El Consejo General del Poder Judicial ha decidido, de forma unánime, cumplir la ley y suspender temporalmente de su juzgado a Baltasar Garzón, el juez más singular de este país y hasta ahora considerado intocable.
No podía ser de otro modo, pues una vez rechazadas las maniobras dilatorias del abogado del ex número 2 en la lista del PSOE por Madrid su suspensión era automática, según marca la ley. Los miembros del CGPJ podían haber optado por apartarlo antes, pero han preferido no hacerlo hasta que no hubiera más opción. Y no ha sido porque faltaran otros motivos que pudieran llevar a esta misma decisión. Aún tiene pendientes dos querellas más por prevaricación y otras decisiones suspechosas pendientes como el «caso Faisán» o la liberación de Usabiaga que se apresuró en ratificar antes de salir por la puerta de la Audiencia, posiblemente por última vez.
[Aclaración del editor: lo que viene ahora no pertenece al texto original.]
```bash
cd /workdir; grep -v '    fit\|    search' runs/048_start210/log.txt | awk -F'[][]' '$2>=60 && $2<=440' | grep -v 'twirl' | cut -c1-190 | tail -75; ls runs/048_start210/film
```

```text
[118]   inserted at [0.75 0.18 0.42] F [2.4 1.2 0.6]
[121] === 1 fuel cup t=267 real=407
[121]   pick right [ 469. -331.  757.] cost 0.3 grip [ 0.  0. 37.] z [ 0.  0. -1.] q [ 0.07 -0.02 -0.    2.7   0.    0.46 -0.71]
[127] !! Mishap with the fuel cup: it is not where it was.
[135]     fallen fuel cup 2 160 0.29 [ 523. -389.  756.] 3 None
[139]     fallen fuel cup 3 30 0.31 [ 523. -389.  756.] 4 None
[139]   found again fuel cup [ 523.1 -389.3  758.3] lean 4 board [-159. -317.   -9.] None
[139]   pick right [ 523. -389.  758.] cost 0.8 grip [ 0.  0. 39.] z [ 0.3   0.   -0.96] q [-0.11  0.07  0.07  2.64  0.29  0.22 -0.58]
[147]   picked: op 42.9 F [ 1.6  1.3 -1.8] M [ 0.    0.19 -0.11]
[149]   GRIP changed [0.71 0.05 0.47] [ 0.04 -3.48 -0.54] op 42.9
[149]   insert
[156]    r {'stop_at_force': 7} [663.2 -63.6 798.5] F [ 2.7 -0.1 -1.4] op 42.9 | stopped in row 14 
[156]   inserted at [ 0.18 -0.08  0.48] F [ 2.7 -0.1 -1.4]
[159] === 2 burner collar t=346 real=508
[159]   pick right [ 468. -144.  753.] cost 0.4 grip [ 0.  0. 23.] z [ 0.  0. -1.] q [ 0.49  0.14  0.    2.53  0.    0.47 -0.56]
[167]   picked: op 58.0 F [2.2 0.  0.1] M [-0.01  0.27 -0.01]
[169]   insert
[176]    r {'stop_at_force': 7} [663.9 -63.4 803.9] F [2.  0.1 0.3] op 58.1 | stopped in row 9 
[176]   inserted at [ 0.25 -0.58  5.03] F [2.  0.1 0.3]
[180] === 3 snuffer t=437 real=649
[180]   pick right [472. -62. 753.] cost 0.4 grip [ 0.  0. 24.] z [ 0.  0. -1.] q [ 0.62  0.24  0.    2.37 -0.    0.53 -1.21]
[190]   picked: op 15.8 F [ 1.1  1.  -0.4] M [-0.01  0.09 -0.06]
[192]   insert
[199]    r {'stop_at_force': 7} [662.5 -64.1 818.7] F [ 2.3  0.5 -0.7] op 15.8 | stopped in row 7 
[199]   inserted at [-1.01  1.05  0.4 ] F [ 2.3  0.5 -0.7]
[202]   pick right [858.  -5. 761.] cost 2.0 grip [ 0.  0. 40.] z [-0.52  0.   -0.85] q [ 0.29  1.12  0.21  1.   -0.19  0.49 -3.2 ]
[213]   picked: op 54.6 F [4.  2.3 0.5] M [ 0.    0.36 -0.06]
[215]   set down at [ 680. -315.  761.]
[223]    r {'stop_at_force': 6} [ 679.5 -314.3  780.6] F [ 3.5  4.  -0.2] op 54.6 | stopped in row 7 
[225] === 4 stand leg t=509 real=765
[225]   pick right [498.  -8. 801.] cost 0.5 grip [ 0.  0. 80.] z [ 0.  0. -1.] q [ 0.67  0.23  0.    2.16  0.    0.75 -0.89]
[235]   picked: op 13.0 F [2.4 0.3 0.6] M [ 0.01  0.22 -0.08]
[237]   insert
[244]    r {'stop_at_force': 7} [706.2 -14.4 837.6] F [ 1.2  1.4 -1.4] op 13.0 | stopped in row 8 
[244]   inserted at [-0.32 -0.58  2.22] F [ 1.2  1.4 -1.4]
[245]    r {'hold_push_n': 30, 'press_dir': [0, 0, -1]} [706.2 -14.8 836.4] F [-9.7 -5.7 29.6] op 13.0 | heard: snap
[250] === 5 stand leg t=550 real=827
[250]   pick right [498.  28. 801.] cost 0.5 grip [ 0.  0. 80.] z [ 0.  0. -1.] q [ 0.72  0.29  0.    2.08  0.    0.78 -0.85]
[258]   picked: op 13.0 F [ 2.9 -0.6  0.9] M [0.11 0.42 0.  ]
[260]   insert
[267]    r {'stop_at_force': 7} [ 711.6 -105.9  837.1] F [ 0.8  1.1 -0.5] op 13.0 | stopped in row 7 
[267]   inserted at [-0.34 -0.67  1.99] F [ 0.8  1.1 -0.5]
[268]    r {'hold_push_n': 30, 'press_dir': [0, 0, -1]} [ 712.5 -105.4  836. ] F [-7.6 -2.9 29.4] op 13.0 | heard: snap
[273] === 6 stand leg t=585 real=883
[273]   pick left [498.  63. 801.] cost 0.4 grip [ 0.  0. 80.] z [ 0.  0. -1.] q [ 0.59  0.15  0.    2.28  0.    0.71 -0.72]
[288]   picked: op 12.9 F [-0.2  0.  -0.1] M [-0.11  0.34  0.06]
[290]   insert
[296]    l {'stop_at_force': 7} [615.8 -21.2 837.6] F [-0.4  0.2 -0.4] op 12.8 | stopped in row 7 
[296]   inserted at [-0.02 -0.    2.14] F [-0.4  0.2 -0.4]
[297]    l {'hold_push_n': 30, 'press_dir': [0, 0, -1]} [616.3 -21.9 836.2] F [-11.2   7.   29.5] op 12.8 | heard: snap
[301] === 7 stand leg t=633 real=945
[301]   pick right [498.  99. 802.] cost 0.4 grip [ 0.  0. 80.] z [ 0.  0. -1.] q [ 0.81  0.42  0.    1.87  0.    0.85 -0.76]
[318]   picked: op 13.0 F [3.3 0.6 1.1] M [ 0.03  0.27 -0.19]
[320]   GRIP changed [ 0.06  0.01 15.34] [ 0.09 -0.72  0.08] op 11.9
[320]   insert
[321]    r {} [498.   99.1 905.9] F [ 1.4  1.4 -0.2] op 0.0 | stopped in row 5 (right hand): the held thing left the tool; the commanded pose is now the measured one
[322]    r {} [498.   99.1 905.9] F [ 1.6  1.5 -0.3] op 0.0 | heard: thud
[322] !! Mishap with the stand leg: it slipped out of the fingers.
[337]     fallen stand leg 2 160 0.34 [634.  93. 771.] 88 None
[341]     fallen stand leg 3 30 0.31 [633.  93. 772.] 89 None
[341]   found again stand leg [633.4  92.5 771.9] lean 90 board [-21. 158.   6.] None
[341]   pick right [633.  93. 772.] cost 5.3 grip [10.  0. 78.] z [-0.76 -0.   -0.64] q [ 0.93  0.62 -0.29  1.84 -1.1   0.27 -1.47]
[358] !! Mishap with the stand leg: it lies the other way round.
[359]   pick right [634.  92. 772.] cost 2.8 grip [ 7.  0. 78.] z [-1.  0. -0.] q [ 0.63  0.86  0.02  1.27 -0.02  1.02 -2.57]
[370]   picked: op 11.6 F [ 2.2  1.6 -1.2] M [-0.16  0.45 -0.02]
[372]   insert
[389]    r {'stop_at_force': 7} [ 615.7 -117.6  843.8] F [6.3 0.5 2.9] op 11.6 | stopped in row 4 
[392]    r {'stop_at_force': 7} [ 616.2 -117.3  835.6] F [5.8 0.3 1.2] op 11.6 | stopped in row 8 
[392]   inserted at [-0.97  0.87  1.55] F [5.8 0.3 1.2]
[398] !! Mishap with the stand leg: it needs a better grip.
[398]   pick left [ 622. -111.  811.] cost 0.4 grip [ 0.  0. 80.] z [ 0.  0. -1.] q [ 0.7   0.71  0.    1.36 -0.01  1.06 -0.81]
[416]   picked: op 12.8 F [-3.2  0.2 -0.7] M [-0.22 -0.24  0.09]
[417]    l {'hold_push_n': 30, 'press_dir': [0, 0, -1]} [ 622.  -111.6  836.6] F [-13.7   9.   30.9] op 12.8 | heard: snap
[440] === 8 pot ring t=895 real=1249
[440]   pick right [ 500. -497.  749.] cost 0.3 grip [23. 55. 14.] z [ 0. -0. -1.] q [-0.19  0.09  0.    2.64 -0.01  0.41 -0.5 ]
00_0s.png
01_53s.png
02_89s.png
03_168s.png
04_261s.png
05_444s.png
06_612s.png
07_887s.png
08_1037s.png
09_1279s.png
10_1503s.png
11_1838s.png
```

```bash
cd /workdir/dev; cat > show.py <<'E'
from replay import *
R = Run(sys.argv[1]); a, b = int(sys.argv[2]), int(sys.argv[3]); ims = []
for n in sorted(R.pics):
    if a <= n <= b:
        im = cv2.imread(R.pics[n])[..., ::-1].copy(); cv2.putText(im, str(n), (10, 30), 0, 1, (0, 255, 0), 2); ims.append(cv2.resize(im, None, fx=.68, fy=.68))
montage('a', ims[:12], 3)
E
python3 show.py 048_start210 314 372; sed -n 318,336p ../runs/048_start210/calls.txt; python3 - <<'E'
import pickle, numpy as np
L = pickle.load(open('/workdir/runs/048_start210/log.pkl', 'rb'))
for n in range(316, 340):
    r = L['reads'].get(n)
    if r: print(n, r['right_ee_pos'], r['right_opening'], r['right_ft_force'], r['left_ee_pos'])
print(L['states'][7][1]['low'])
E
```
Pero a lo largo de estos años, su fama y el corporativismo le permitieron salir de rositas en más de una investigación. Ha tenido que ocurrir algo tan claro como su doble vara de medir en su causa general contra el franquismo, en que no sólo se desdijo de todos sus argumentos jurídicos para no encausar a Carrillo, sino que tuvo que subvertir el proceso penal para continuar con la causa pese a que las personas que quería encausar estaban muy notoriamente muertas. Careciendo de argumentos jurídicos para defender al juez estrella, la izquierda se ha dedicado a lo único que sabe hacer: agitar emociones. Garzón estaba siendo perseguido nada más y nada menos que por atreverse a investigar el franquismo.
Ayer a su salida se desataron a las puertas de la Audiencia las iras de la izquierda, cada día más sectaria, iletrada y emocional que aún está deseando ganar una guerra que no supieron ganar hace 70 años contra un dictador que murió tranquilmente en la cama que fueron convocados con el esperpéntico lema «Que Franco no se vaya de rositas». Allí ondeaban banderas republicanas y aparecieron los cejateros paniaguados de siempre con sus casposas poclamas que están viendo desaparecer con este juez uno de los bastiones más importantes para su esperpéntica batalla contra los fantasmas de la guerra civil. Acabaron manifestándose en las puertas del Partido Popular, que en su paranoia los hacen responsables de esta suspensión. Careciendo en todo este proceso de argumentos jurídicos para defender al juez estrella, la izquierda se ha dedicado a lo único que sabe hacer: agitar emociones.
Garzón estaba siendo perseguido nada más y nada menos que por atreverse a investigar el franquismo. Pero lo único que sucedía es que se le encausaba porque, siendo juez, nada más y nada menos que juez, había violado la ley. Aquellos que se sumaron al linchamiento de Gómez de Liaño –que tuvo que irse a Europa para lograr que se hiciera justicia–, acusaron al Supremo y en concreto al juez Luciano Varela, de izquierdas, de ser nada menos que franquistas. Esa es nuestra izquierda: la más cavernícola de los países de nuestro entorno.
Creo que los jueces deben cumplir y hacer cumplir la ley, tal y como está escrita sin tomar partido y no inventarla a cada paso ni violarla por una causa que pueda considerar superior. Garzón se ha situado por encima de la ley y su marcha será un alivio para muchos españoles y un buen paso hacia la rehabilitación de la justicia dentro de nuestras instituciones.